Prix Festivals Connexion – Région Auvergne-Rhône-Alpes à Annecy en 2019, Girl in the Hallway de Valerie Barnhart est un film bouleversant sur le kidnapping d’une petite fille dont le scénario est magistralement mis en scène. Adapté de l’histoire du Petit Chaperon Rouge et revisité en un conte cauchemardesque, le film témoigne, à travers la voix off du narrateur, du triste destin d’une petite fille livrée à elle-même. Ce court métrage offre une critique passionnante sur l’individualisme, le rejet et l’indifférence.


JOUR 4 : Catgot,  Ho Tsz Wing 2020, Chine

Annecy accueille au sein de sa compétition de films de fin d’études le magnifique “Catgot”, réalisé par l’animateur hongkongais Ho Tsz Wing. Ce très court expérimental de 3 minutes offre une explosion de couleurs sur fond noir dans une ambiance électro sympa. L’objectif de l’auteur : “présenter une performance de fontaine de manière abstraite”. Pari réussi, tout juste récompensé du Prix du Jury Jeunes pour un film de fin d’études 2020.

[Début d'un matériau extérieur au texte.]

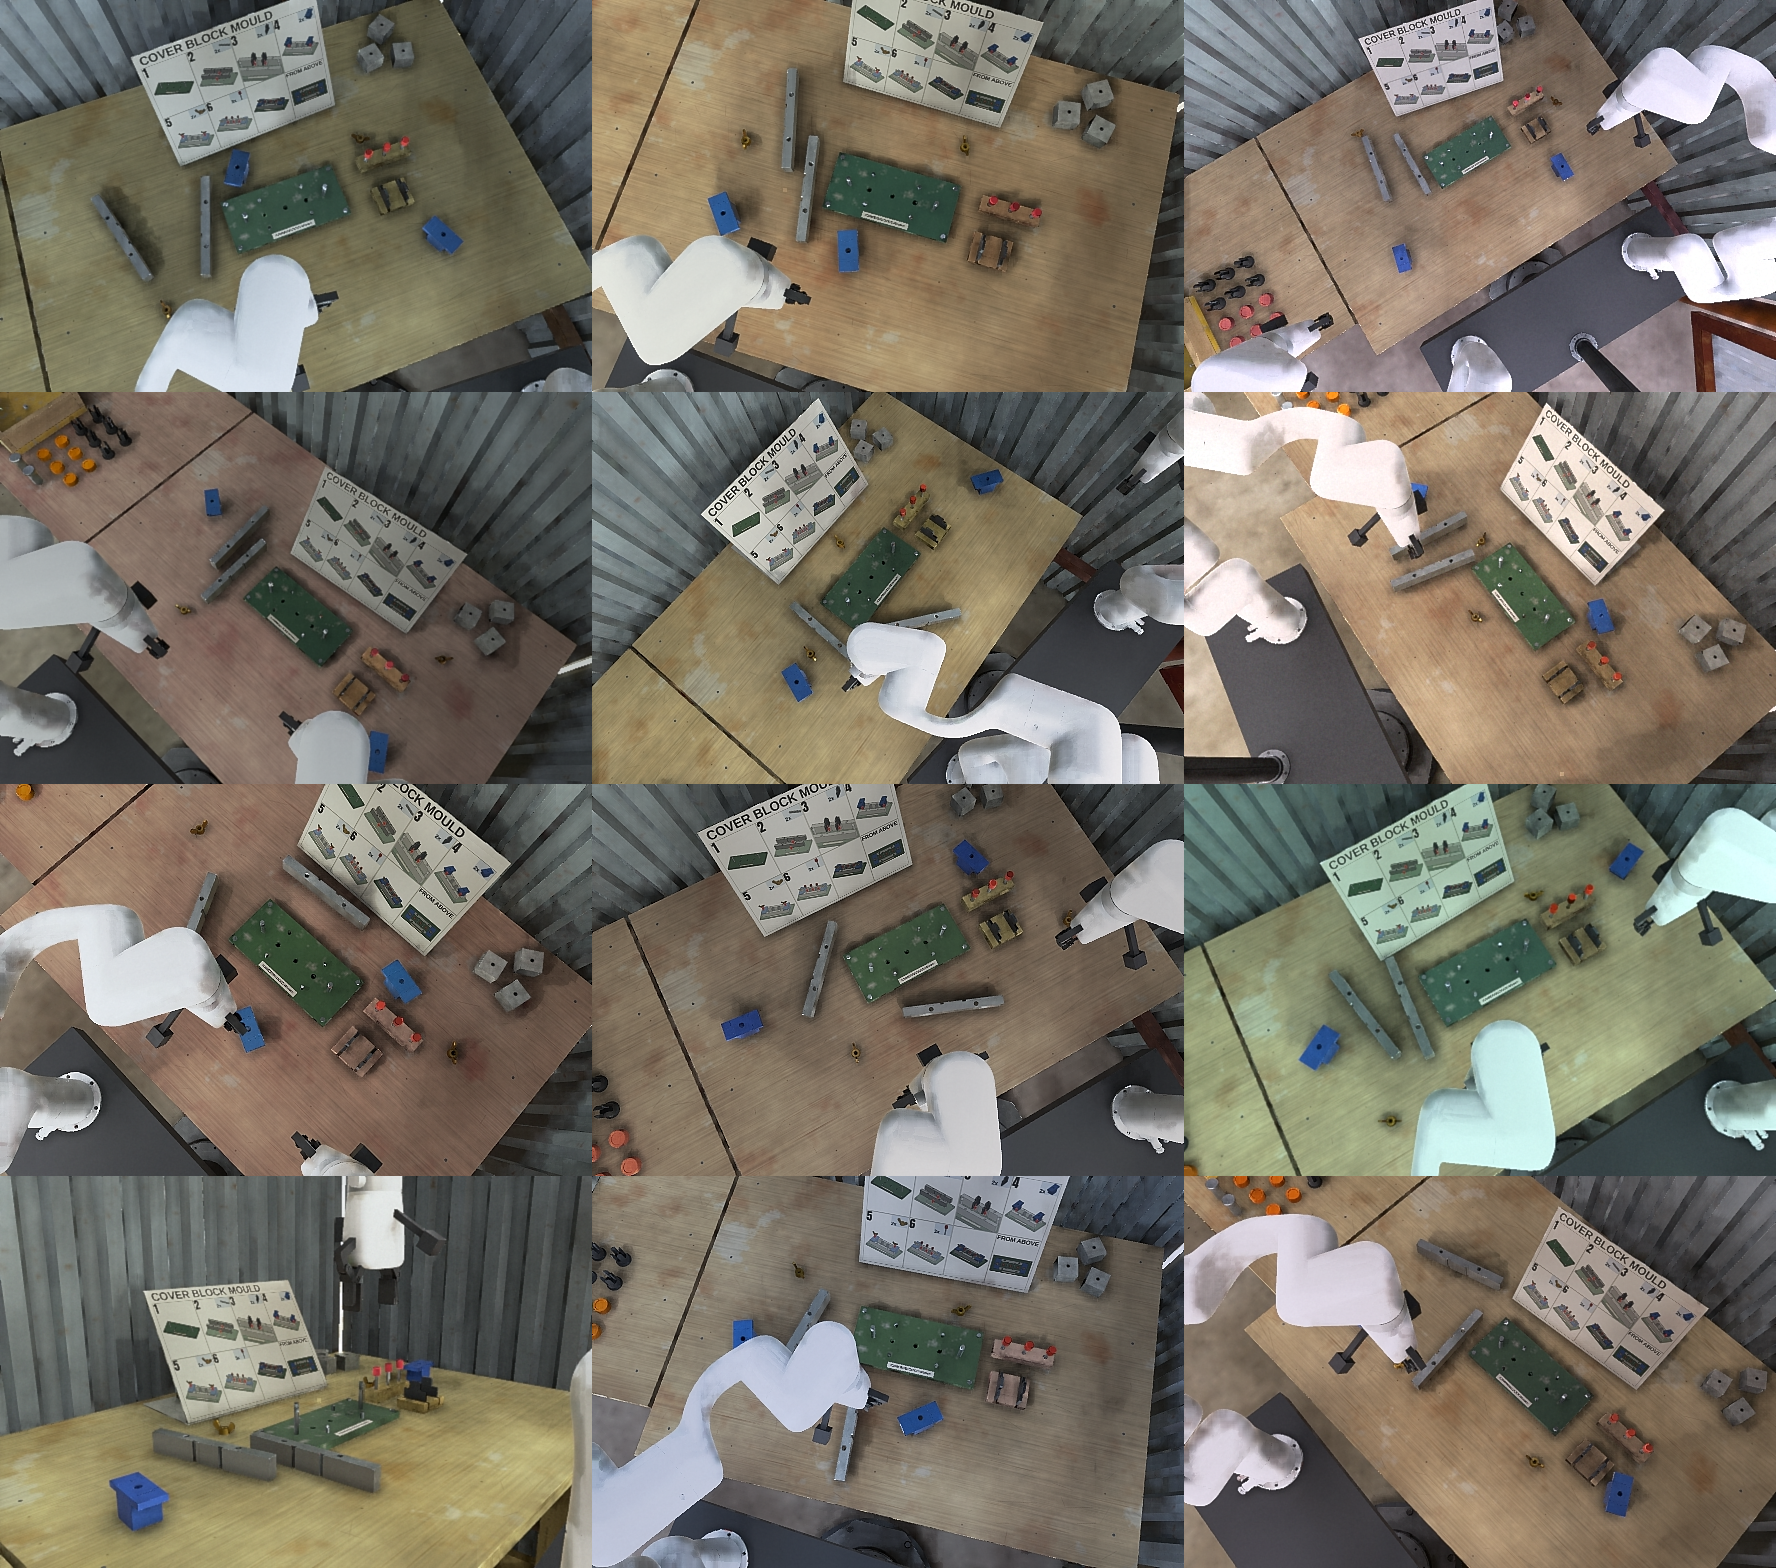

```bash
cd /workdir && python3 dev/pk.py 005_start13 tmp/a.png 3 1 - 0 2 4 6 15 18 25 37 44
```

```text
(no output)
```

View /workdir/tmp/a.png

JOUR 3 : « Mashrou’ Leila – Radio Romance » , Vladimir Mavounia-Kouka », 2020, France, Liban

Sélectionné cette année en compétition officielle au Festival d’Annecy, le clip « Mashrou’ Leila – Radio Romance » du réalisateur Vladimir Mavounia-Kouka nous emporte au cœur d’une histoire d’amour.

Dans ce  clip, deux femmes s’élancent dans une danse charnelle mais sont constamment repoussées l’une de l’autre par des obstacles symbolisant l’homophobie ou encore le racisme. Un rêve en bleu et orange qui débute par cette maxime « Love is resistance » et qui finit par s’évanouir sur un tendre baiser.


JOUR 2 : « Le Passant », Pieter Coudyzer, 2019, Belgique

En compétition officielle au Festival d’Annecy cette année, “Le Passant” de Pieter Coudyzer est un film incroyable, disponible sur Court-Circuit. Imaginé de manière chronométrée autour d’un travelling latéral, ce court-métrage belge évoque deux destins croisés : ceux de jeunes garçons habitant dans la même rue. Visuellement et scénaristiquement, le film émouvant à souhait est un grand moment de cinéma.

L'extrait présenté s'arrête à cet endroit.